Repercussão entre artistas e políticos
Nas redes sociais, artistas, cineastas e políticos prestaram homenagens. O ator Tony Ramos, que trabalhou com Barreto em diversas produções, disse: 'Perdemos um gigante. Ele não só produziu filmes, mas formou gerações de cineastas.' A ministra da Cultura, Margareth Menezes, também se manifestou: 'Luiz Carlos Barreto é sinônimo de cinema brasileiro.

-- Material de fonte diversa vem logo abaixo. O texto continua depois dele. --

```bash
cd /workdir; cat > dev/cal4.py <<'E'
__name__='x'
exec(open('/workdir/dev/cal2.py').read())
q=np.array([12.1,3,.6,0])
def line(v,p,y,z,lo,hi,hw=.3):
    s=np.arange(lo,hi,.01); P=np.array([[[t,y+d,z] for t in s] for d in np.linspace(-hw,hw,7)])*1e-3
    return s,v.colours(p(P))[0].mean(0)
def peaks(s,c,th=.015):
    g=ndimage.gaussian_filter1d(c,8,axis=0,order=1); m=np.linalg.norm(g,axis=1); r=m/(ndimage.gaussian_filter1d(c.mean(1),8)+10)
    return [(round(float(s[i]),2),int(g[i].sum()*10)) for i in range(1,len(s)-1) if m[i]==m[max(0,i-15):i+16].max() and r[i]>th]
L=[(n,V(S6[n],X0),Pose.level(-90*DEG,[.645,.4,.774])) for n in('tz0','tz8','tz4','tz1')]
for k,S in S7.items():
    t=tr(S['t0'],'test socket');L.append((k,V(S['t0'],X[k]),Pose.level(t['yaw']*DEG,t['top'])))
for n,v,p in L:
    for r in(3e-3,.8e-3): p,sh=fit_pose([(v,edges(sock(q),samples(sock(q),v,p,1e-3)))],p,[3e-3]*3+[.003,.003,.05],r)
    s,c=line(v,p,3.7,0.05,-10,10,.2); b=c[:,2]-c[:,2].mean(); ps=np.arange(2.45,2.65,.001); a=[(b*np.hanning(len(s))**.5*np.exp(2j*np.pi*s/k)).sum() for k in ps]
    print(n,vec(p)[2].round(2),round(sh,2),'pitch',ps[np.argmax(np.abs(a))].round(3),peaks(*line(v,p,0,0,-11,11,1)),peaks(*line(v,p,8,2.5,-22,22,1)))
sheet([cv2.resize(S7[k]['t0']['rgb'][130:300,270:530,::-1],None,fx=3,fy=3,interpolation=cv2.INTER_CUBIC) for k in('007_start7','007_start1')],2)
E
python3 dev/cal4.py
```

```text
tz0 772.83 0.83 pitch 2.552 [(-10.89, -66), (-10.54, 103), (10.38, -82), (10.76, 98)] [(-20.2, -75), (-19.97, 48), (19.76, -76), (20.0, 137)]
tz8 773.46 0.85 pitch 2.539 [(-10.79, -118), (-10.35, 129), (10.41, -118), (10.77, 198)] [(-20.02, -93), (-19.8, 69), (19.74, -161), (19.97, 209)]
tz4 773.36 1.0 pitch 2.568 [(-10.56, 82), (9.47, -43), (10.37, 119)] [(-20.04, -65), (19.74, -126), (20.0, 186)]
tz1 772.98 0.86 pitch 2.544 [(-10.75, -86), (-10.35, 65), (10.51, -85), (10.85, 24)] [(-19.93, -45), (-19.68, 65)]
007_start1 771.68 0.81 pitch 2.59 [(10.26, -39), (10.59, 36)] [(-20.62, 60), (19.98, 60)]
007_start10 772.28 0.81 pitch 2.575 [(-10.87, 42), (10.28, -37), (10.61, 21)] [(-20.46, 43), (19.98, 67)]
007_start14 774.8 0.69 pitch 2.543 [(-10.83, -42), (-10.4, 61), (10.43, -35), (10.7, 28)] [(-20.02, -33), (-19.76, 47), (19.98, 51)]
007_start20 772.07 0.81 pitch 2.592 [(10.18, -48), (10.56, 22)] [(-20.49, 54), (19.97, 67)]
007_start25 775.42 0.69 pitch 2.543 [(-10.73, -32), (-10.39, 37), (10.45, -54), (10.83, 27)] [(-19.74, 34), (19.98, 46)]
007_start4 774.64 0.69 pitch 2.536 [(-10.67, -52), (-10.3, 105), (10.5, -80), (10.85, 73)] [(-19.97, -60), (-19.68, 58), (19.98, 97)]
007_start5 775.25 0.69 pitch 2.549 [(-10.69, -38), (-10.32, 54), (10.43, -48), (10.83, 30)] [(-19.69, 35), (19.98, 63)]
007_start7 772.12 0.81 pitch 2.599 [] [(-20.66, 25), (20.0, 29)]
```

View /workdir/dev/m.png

Sua contribuição é imensurável.'
Carreira marcada por grandes sucessos
Barreto começou a carreira como crítico de cinema e, nos anos 1960, fundou a produtora L.C. Barreto com sua esposa, Lucy. Entre seus maiores êxitos estão 'O Beijo no Asfalto' (1981) e 'Pixote: A Lei do Mais Fraco' (1981), que projetou o cinema nacional internacionalmente. Ele também dirigiu filmes como 'Independência ou Morte' (1972) e 'O Cangaceiro' (1997).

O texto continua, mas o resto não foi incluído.